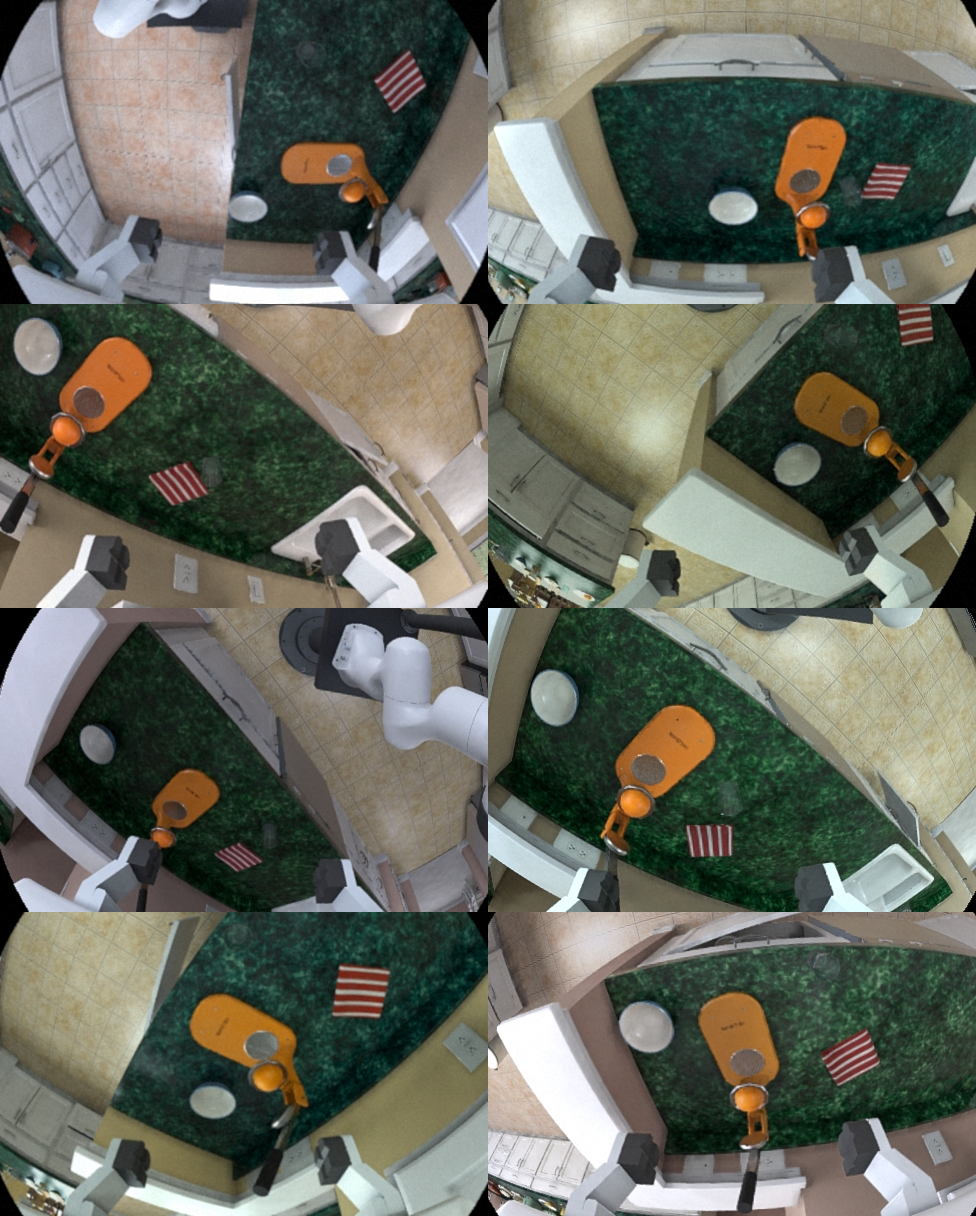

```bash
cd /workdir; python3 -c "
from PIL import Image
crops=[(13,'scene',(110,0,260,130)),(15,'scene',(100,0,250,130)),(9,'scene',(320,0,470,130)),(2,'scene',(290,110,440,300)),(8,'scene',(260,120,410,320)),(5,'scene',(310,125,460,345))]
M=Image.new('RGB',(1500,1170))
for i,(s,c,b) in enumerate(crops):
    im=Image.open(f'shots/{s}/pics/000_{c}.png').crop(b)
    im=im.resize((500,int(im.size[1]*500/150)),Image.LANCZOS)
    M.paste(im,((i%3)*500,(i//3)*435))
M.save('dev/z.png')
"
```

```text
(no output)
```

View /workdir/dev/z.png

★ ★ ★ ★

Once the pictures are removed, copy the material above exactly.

```bash
cd /workdir; python3 -c "
from PIL import Image
crops=[(13,'scene',(110,0,260,130)),(15,'scene',(100,0,250,130)),(9,'scene',(320,0,470,130)),(2,'scene',(290,110,440,300)),(8,'scene',(260,120,410,320)),(5,'scene',(310,125,460,345))]
M=Image.new('RGB',(1500,1170))
for i,(s,c,b) in enumerate(crops):
    im=Image.open(f'shots/{s}/pics/000_{c}.png').crop(b)
    im=im.resize((500,int(im.size[1]*500/150)),Image.LANCZOS)
    M.paste(im,((i%3)*500,(i//3)*435))
M.save('dev/z.png')
"
```

```text
(no output)
```

View /workdir/dev/z.png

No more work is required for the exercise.